[e2e] tcp connection timeout

Vadim Antonov avg at kotovnik.com
Wed Mar 1 19:18:46 PST 2006


On Wed, 1 Mar 2006, David P. Reed wrote:

> Actually, there is no reason why a TCP connection should EVER time out 
> merely because no one sends a packet over it.

The knowledge that connectivity is lost (i.e. that there's no *ability* to
send information before the need arises) is valuable.  A preemptive action
can then be taken to either alert user, or to switch to an alternative.  
Just an example (with somewhat militarized slant): it does make a lot of
difference if you know that you don't know your enemy's position, or if
you falsely think that you know where they are, and meanwhile they moved
and you simply didn't hear about it because some wire is cut.

There's also an issue of dead end-point detection and releasing the
resources allocated to such dead point (which may never come back). There
is no way to discriminate between dead end-point and an end-point which
merely keeps quiet other than using connection loss detection.

So, in practice, all useful applications end up with some kind of timeouts
(and keepalives!) - embedded in zillion protocols, mostly designed
improperly, or left to the user's manual invervention.  It makes
absolutely no sense - in a good design shared functions must be located at
the level below, so there's no replication of functionality.

What is needed is an API which lets applications to specify maximal
duration of loss of connectivity which is acceptable to them.  This part
is broken-as-designed in all BSD-ish stacks, so few people use it.
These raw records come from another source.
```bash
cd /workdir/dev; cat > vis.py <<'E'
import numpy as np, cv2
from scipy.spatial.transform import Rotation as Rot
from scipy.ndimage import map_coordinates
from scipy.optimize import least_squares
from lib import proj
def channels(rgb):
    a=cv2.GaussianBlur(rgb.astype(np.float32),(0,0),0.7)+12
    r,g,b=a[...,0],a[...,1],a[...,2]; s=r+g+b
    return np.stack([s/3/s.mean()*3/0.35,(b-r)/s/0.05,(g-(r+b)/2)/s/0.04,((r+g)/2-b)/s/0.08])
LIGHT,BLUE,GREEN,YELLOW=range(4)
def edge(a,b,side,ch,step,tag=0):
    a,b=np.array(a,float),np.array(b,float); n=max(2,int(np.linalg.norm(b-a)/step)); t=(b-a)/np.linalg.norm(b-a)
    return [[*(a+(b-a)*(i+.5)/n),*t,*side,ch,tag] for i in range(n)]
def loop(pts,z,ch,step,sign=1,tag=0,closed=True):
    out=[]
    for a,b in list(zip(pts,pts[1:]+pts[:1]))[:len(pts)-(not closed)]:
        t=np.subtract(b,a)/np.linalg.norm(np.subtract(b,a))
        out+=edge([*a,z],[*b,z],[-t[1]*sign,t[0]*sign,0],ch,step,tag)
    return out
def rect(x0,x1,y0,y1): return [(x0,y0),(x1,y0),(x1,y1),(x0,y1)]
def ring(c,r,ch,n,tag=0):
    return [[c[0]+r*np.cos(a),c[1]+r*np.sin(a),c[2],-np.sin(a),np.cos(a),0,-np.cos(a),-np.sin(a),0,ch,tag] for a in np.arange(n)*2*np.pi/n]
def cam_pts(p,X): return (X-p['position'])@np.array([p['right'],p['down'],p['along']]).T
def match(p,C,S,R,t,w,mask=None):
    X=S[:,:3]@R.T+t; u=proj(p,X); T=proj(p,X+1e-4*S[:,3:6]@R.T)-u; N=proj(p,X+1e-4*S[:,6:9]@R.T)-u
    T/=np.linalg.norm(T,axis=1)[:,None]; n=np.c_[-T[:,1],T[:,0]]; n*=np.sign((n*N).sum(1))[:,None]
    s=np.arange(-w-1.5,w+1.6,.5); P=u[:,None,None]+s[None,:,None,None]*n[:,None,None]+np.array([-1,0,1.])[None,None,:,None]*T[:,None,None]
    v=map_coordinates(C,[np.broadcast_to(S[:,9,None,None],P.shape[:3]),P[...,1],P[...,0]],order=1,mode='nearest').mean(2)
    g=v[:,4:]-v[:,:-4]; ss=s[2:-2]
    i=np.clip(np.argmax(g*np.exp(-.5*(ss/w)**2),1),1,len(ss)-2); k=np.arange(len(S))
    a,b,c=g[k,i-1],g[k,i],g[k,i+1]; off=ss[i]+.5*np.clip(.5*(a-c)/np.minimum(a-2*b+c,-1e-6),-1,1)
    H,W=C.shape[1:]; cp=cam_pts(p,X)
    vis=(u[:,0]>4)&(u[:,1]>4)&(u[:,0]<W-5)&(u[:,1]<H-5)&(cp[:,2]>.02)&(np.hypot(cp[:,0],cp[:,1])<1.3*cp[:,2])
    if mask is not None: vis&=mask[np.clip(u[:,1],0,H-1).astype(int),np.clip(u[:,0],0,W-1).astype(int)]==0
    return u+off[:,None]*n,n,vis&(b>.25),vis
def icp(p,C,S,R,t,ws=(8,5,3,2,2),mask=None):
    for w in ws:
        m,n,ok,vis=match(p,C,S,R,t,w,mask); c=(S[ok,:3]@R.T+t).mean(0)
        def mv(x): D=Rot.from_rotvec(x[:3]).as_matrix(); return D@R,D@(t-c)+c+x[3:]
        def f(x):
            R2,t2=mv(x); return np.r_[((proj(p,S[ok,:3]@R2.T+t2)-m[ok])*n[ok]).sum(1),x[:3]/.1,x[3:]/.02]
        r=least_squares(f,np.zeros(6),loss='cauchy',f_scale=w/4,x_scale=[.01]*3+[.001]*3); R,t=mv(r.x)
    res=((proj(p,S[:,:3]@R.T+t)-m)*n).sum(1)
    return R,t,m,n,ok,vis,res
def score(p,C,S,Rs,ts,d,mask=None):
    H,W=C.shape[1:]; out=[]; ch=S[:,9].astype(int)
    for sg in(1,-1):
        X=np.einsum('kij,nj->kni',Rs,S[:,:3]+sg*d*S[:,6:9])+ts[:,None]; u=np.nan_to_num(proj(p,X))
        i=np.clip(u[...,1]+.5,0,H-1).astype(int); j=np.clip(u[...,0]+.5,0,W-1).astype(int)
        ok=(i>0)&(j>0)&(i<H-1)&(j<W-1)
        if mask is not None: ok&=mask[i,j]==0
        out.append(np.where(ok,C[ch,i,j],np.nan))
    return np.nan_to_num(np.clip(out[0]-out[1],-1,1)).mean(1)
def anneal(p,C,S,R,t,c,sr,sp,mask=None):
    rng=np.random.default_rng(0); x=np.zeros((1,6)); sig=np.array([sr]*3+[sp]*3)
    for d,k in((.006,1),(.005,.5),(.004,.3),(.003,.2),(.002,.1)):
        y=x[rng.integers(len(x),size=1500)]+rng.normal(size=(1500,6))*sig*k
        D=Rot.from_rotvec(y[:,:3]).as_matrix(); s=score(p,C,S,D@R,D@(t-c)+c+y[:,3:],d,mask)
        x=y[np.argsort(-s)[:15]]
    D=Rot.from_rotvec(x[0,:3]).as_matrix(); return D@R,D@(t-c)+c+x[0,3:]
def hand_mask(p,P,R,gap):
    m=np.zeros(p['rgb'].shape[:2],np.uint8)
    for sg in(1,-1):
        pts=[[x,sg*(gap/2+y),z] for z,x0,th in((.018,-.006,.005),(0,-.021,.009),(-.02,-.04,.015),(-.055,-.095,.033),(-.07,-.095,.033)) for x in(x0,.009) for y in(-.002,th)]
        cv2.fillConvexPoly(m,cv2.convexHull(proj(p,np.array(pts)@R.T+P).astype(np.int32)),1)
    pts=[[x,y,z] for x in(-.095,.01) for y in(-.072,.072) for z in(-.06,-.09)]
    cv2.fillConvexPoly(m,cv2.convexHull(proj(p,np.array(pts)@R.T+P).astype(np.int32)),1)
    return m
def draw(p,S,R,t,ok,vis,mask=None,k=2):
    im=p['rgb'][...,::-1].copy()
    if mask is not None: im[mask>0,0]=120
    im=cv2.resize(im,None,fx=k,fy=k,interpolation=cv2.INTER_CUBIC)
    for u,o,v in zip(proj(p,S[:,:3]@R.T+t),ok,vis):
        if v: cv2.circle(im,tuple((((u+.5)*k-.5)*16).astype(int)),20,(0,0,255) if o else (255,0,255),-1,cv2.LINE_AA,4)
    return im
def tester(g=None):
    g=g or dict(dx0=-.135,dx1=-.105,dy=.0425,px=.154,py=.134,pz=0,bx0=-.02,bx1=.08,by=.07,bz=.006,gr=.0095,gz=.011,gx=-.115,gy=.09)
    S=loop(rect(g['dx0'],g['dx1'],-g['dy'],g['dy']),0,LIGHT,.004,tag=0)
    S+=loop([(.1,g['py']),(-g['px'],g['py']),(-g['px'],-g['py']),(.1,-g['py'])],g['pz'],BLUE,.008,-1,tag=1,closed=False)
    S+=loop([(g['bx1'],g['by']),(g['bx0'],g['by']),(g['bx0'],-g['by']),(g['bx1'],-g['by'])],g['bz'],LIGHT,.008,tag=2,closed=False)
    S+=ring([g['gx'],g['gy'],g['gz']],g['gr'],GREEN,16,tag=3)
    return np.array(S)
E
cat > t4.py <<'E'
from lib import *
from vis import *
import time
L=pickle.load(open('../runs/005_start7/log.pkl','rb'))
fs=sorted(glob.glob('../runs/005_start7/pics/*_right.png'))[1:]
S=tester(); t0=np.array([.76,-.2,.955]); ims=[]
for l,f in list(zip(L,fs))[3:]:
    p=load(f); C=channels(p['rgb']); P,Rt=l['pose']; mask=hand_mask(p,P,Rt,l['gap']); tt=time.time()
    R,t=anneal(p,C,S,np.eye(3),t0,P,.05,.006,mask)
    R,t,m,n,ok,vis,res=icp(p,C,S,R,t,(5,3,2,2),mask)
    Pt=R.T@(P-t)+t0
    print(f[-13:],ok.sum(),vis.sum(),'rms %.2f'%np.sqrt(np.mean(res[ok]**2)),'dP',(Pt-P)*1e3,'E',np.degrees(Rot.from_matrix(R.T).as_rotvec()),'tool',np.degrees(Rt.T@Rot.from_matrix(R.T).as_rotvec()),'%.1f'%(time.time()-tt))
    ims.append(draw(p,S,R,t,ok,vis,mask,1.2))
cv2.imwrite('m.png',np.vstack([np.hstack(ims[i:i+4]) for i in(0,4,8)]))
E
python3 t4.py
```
Keepalives, arguably, is the crudest method for detection of loss of
connectivity, and they load the network with extra traffic and do not
provide for the fast detection of the loss.  But, because of their
crudity, they always work.

A good idea would be to fix standard socket API and demand that all TCP
stacks allow useful minimal keepalive times (down to seconds), rather than
have application-level protocol designers to implement workarounds at the
application level.

And, yes, provide the TCP stack with a way to probe the application to
check if it is alive and not deadlocked (that being another reason to do
app-level keepalives).

Some tap to the routing system which, in turn, obtains link status from
the underlying hardware with its quick detection of loss of carrier would
be the best, but it also is complicated.  A limited form of it (i.e.  
shutting down TCP session when a directly attached interface carrying them
goes down for longer than their timeouts) could be useful.

The same kind of mentality (i.e. if a lower level is broken, just dump the
problem into application developers laps) gave us the IPv4->IPv6
application portability issues (by not hiding domain name to transport
address conversions) and many other bogosities, so any sizeable software
project nowadays includes mandatory work on "OS abstraction" layer which
attempts to hide the ugliness - and you still have to produce new binaries
every time something changes underneath.

There's a rule of thumb: you cannot get rid of the complexity, but you can
move it around. If it stays in one place, it is manageable. If you move it
so that it is replicated in many places, it always comes to bite you in
the back.

Keep keepalives in one place, puh-leeease.